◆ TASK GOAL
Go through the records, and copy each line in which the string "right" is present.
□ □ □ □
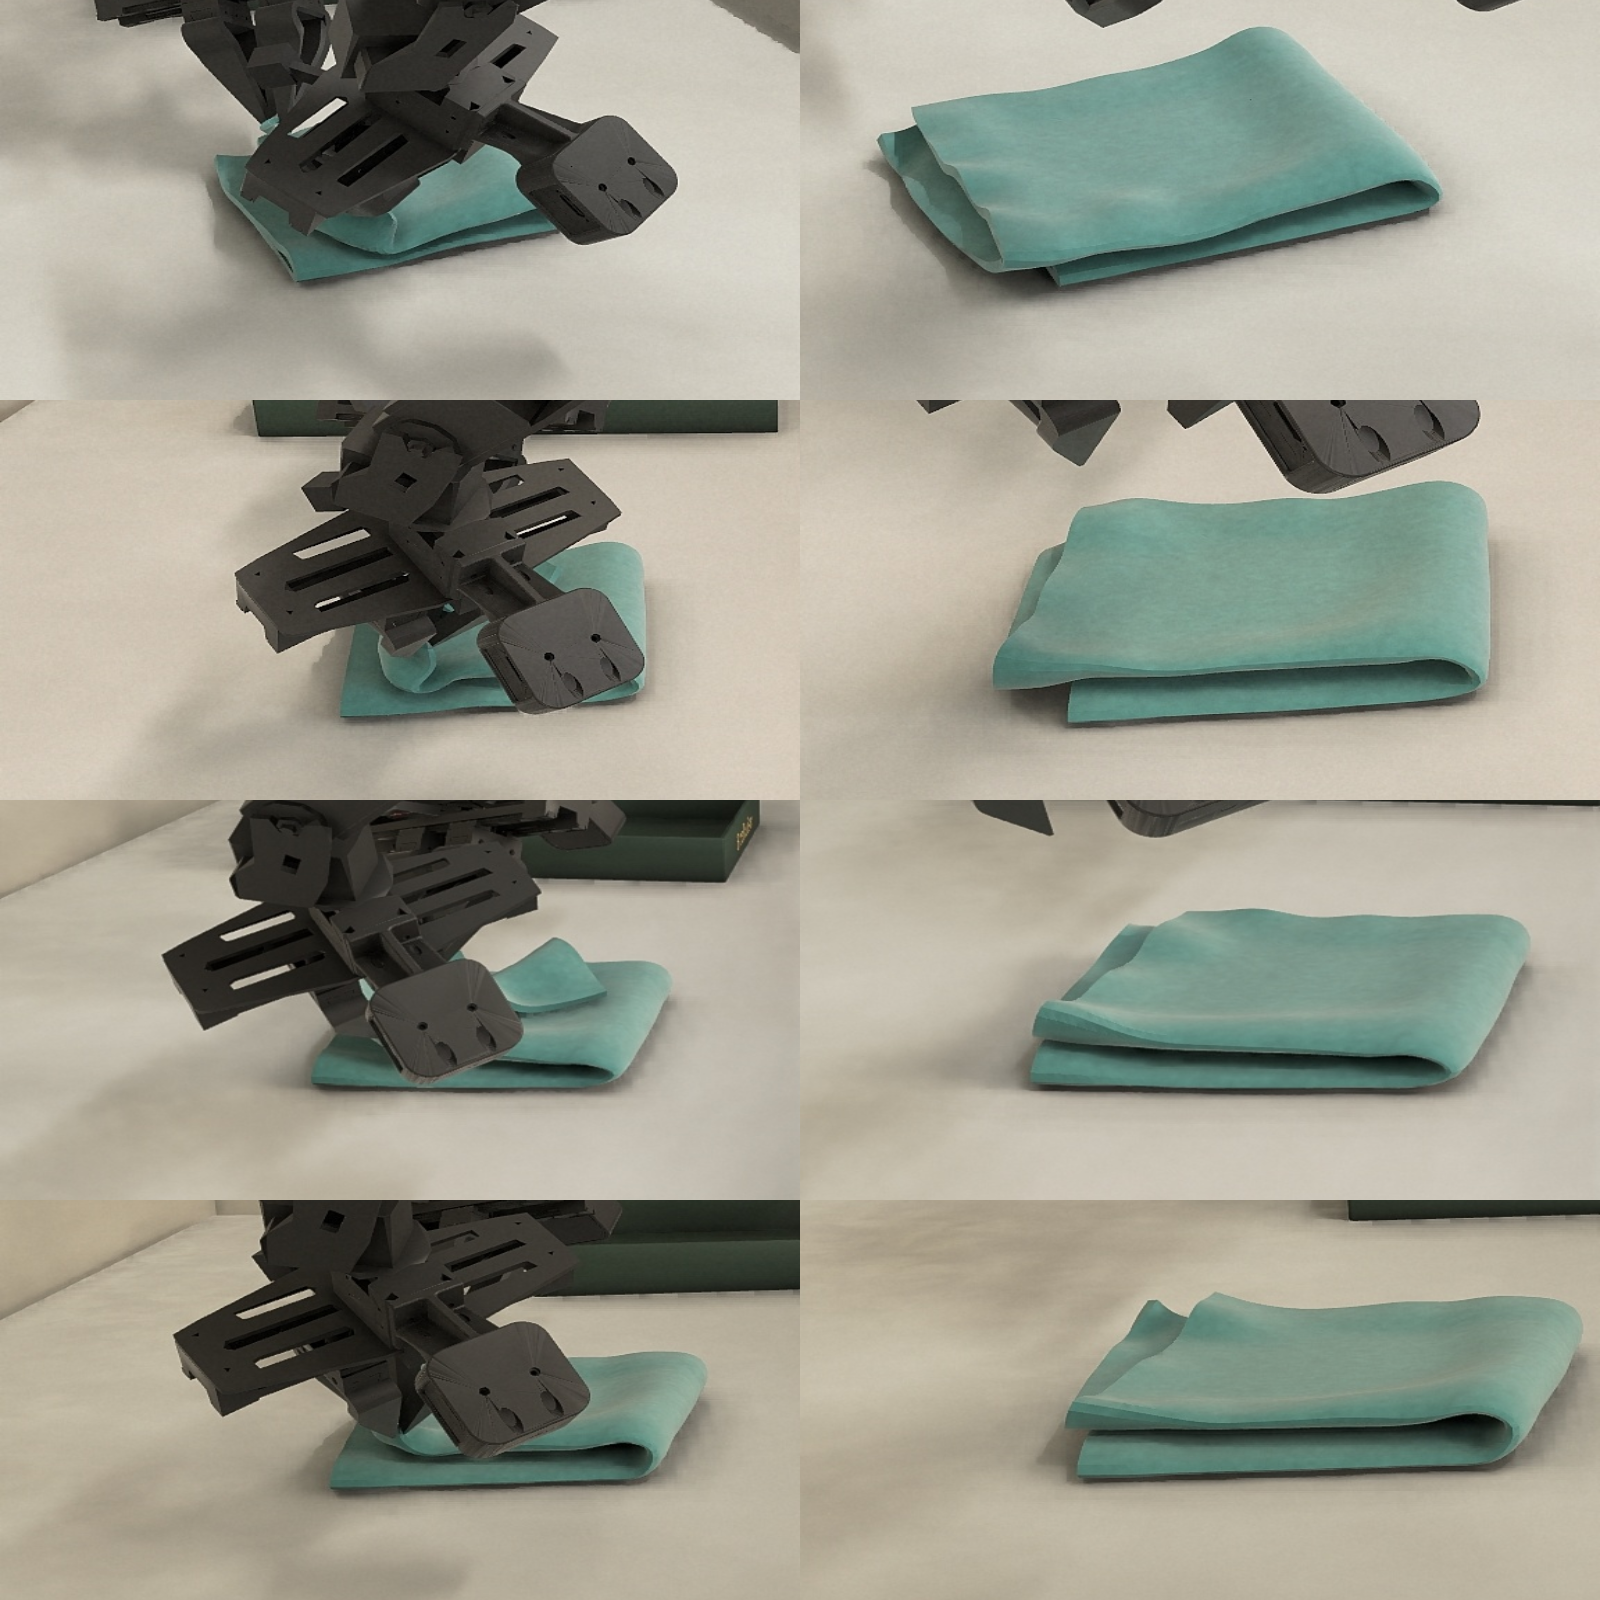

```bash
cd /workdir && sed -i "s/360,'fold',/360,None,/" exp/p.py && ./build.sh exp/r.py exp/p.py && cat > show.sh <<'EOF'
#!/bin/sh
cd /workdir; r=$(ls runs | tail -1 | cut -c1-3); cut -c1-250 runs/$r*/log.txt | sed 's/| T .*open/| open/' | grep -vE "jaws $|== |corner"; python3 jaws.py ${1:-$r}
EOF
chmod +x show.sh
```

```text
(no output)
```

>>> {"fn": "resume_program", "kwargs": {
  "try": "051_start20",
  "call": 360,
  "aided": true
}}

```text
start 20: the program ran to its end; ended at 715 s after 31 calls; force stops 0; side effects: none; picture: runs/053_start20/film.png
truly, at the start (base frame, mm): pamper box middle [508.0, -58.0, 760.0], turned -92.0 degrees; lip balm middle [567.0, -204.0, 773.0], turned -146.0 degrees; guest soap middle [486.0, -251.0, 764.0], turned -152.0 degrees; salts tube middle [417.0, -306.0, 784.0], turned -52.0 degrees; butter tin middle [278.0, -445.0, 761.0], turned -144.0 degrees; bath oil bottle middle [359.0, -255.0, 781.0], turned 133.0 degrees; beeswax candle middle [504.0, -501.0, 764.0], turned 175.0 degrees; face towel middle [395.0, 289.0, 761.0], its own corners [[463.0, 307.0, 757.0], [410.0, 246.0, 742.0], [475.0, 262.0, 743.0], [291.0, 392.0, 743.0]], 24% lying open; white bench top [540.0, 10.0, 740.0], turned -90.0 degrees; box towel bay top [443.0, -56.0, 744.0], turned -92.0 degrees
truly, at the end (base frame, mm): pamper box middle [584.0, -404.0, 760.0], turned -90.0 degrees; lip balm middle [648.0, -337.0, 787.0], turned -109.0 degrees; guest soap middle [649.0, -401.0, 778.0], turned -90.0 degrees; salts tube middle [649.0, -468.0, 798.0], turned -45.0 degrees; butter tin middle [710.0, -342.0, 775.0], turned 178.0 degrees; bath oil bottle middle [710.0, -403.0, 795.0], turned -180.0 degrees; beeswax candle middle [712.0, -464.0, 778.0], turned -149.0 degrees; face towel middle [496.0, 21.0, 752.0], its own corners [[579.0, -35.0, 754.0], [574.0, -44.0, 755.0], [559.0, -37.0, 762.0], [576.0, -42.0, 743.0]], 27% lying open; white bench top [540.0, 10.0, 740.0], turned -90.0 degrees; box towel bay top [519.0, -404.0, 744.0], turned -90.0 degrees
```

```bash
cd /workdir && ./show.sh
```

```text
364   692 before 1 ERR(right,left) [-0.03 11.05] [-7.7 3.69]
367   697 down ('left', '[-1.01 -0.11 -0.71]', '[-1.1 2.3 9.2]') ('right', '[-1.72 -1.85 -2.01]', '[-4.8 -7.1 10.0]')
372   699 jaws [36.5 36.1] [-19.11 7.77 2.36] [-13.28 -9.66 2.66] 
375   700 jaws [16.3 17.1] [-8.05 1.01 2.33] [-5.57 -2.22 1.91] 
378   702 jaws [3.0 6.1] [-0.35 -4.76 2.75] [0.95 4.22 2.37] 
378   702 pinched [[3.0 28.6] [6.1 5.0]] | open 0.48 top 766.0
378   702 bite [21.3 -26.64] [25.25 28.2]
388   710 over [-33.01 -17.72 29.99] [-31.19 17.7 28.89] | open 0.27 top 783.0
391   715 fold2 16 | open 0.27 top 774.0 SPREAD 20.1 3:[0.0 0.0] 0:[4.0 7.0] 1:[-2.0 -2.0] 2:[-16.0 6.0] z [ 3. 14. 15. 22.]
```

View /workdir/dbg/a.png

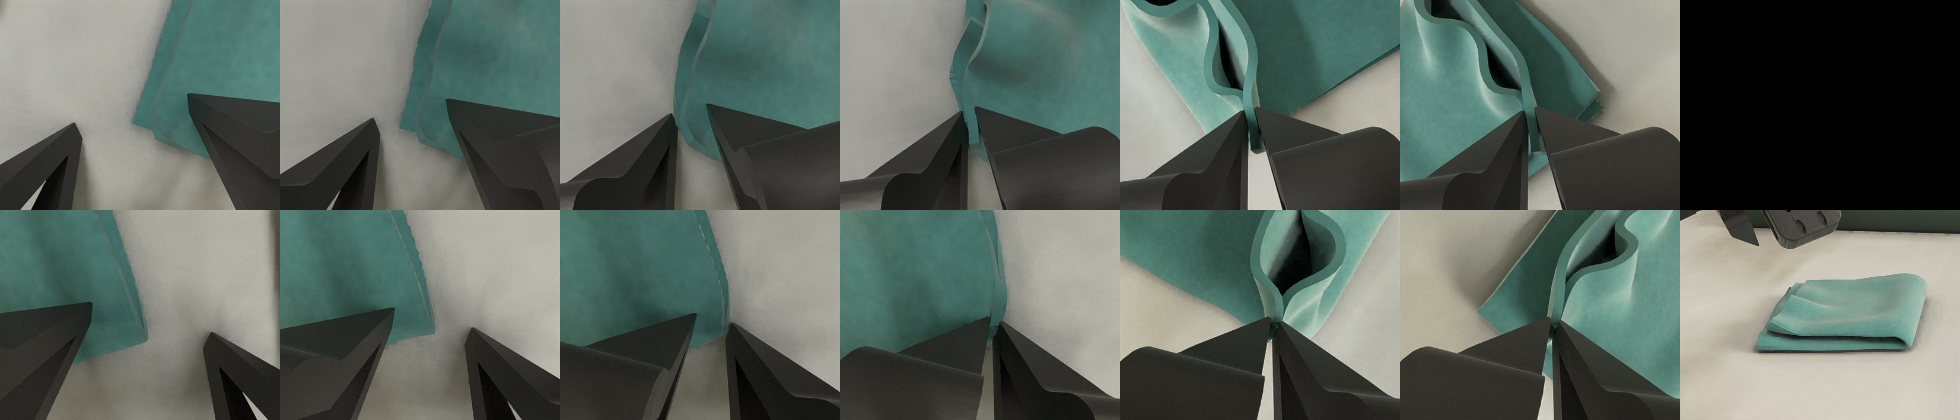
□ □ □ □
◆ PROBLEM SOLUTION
364   692 before 1 ERR(right,left) [-0.03 11.05] [-7.7 3.69]
367   697 down ('left', '[-1.01 -0.11 -0.71]', '[-1.1 2.3 9.2]') ('right', '[-1.72 -1.85 -2.01]', '[-4.8 -7.1 10.0]')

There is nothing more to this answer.